Linda Rogers’ novel, The Empress Letters, is a tale abstractly woven into the historical setting of Victoria, BC during the early 20th century.  The story is told through current, intimate letters written by the mother and narrator, Poppy, to her daughter who is lost in China.  The word ‘lost’ holds multiple meanings, and sets a tone or an understanding for what is occurring in the narrator’s mind.  There are many lost or buried pieces.  With the assistance of her travelling companion, Tony, Poppy is on a quest to reclaim her daughter as well as her own truths.    The unfiltered letters reveal a strange and hard truth about the unfolding events of the mother’s life.  They are also an attempt to explain a family history and rekindle a strained relationship, which has not been reconciled.
The narrator’s experiences of growing into adolescence are somewhat shielded in a proverbial snow-globe of luxury, which is inevitably shattered by the larger, grittier world as she witnesses the human reality of the Chinese slaves “Coolies”, the emergence of World War I, the facades of social hierarchy, and her own confusing desires of coming into womanhood.  Her perspective is quickly moved from the smaller scope of her privileged existence to a larger, more philosophical, political and sexually-charged coming of age.  Sexual boundaries are crossed, as well as geographical and imaginary ones, which are often skewed by the narrator’s younger, innocent recollections while trying to associate worlds.
Poppy uses art, particularly painting, to define her world through the mentorship of the historical Emily Carr’s free-thinking ideas and committed lifestyle.  The historical figures, such as Emily Carr and the Chinese slaves, ‘paint the scenery’ for both social and political events in a turbulent era.  For instance, the novel delves into the mysterious underground world of Chinatown during the turn of the century.  There is a lesson of place and identity, ritual rhythms, and being safe with your own kind.
There is also constancy in fighting for independence, which resonates through the narrator and her childhood companions.  At the same time, they are each in desperate need of support, affection and stability.  Poppy revisits her important rites of passage, as she literally journeys across the Pacific Ocean on a cruise ship, The Empress of Asia, to rescue her daughter from the strange, mystical holds of China.
Throughout the letters, there are currents of disruptive change, which are personal, historical or both.  The ground shifts underneath like the San Andreas Fault, as Poppy rides the moving earth and adapts to new surroundings in her childhood home, or learns to accept what will not change such as the cruel effects of her distant relationship with her own mother.

The Blackbird’s Song by Pauline Holdstock

The Blackbird’s Song is a story about the challenges of faith.  The reader is introduced to a group of three Christian missionaries who are chosen and sent to China to ‘spread the word’ by holy instruction. 

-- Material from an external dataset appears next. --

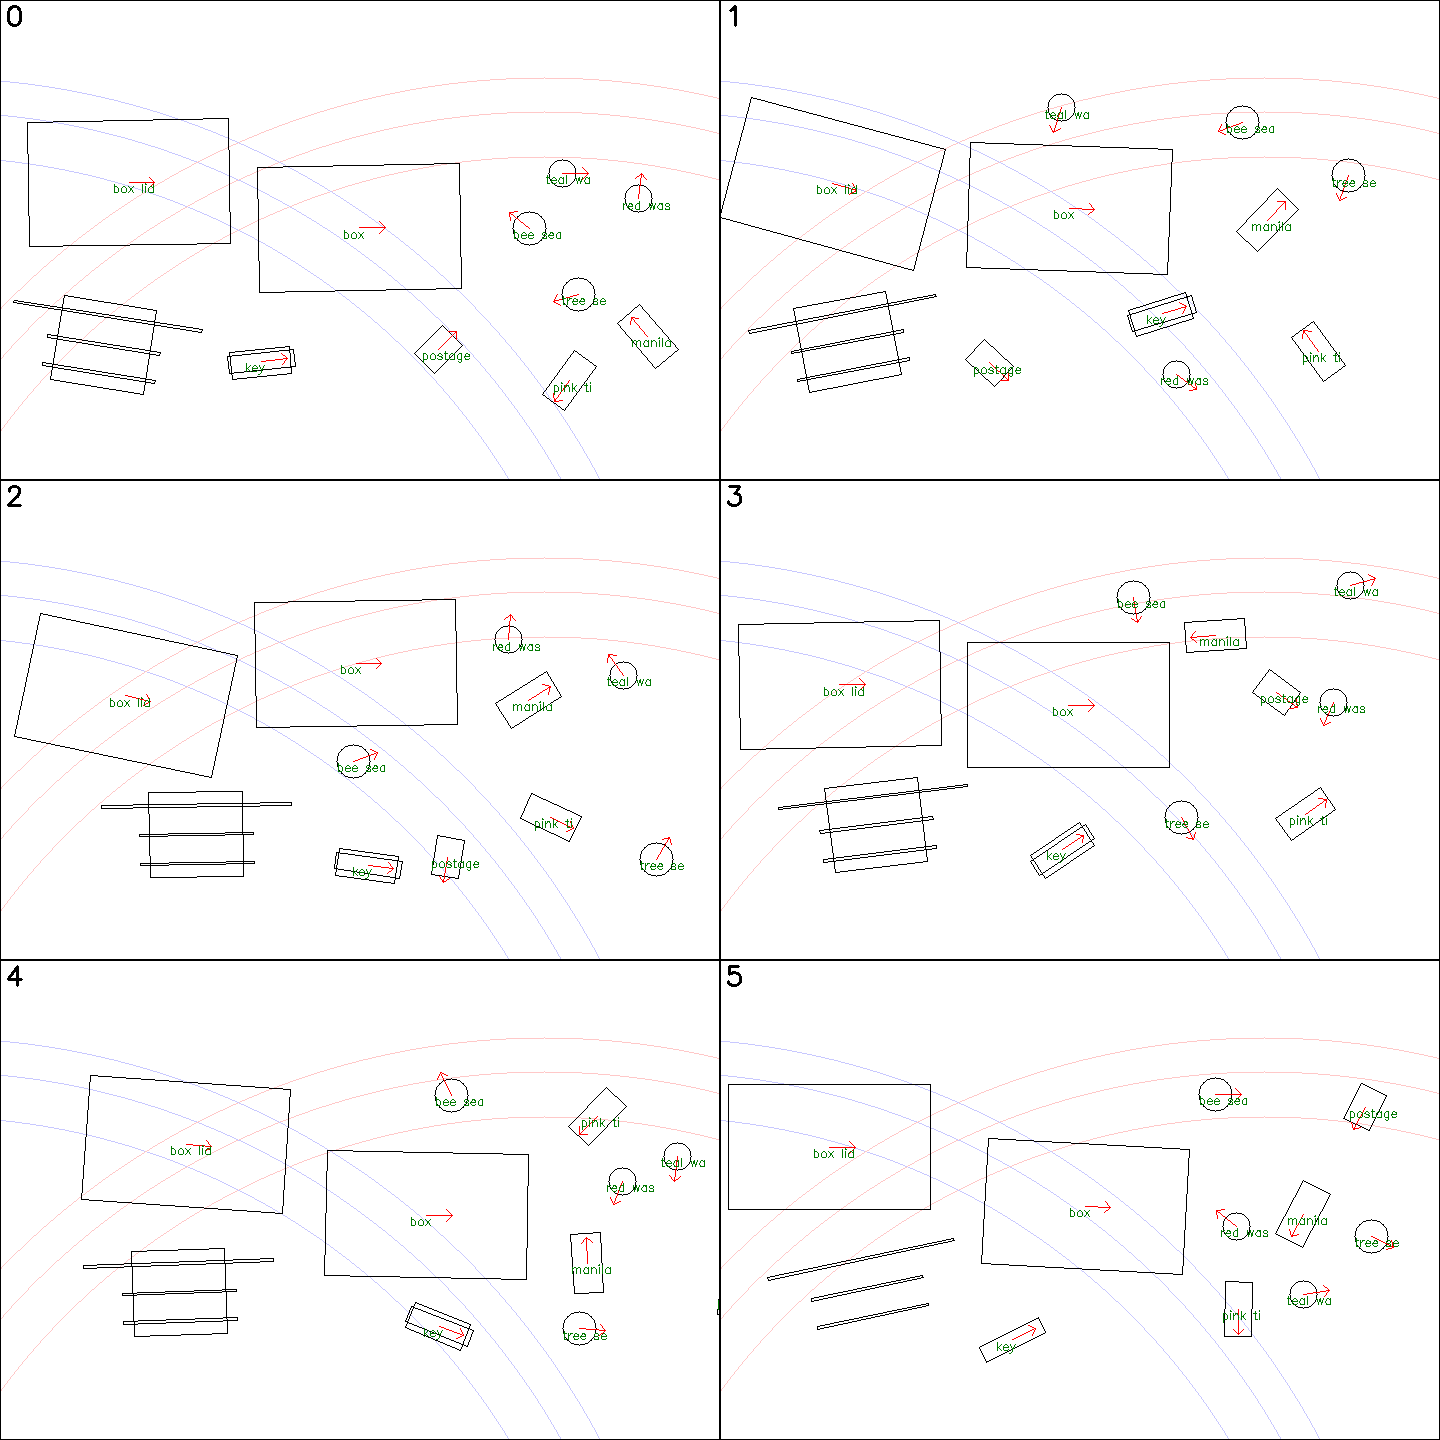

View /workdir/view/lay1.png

The story is told through the eyes of one of the missionaries, Emily, who watches as her companions, one being her husband, William, struggle along with her in China’s harsh and unpredictable environment.  The group also has the obstacle of not starting off strong and united, as a woman, Martha, exhibits extremist behaviour in the group and rails against the intent of the group for adaptation and survival in the strange country. Their struggles deepen as horrible mishaps befall them, and Emily begins to lose her sense of faith.  A division begins to take place within the group, as conflicting ideals either real or perceived are brought to the surface, which in turn bring about internal conflicts and suppression of true feelings. 


The language is poetic.  For instance, “Tsechow was spread below them like a wasp’s nest broken open in the sun.”  Holdstock also uses strong, descriptive images to evoke the emotions in the characters and the impact of their new environment.  As well, the frequent use of short, fragment sentences echoes the abruptness and urgency of changing scenery, quick action, and sharp, violent thoughts. 


The undercurrents carry the tense vibe of changing ideas, while there are increasing overtones of religious strife.  Emily is steadily drifting from the group, into herself and questioning her faith and reasons for being there, while Martha is drifting away further into the dangers of the country and her own madness.  Emily becomes disillusioned with the idea of God, and feels abandoned.  There are also children included in the journey, those of Emily and her husband, who are suffering alongside the adults through the elements and trials of the failing mission. 


There is a division of purpose in the group that emerges, displayed in the notions of Christian beliefs, religious extremism, and paganism threatening their united ability to infiltrate the society and assist the Chinese people.  Still, there is a silence in the group, as the members don’t wish to communicate these changing dynamics.  The mission is falling apart, as the each of the members begin to succumb, in their own way, to the unrelenting landscape and people.  New demons arise to test the foreigners, and the group begins to collapse within itself as a result of mind-trickery, obsession, fear and suspicion.


The foreigners face an upward battle, and a constant threat of death, in a land that doesn't want them. Eventually, their stead-fast and narrow views about fortune, faith and god become inverted in the culture they were once trying to save. 

Pauline Holdstock's Beyond Measure - A Book Review

Pauline Holdstock's novel, Beyond Measure, takes place in Italy in the 1500s, and spirals around the main characters Paolo, Orazio, his daughter and assistant Sofonisba, Ceccio the land lord, Matteo Tassi, Alessandro and Caterina, the slave girl.  Each character has a desire to be appreciated, if not seen.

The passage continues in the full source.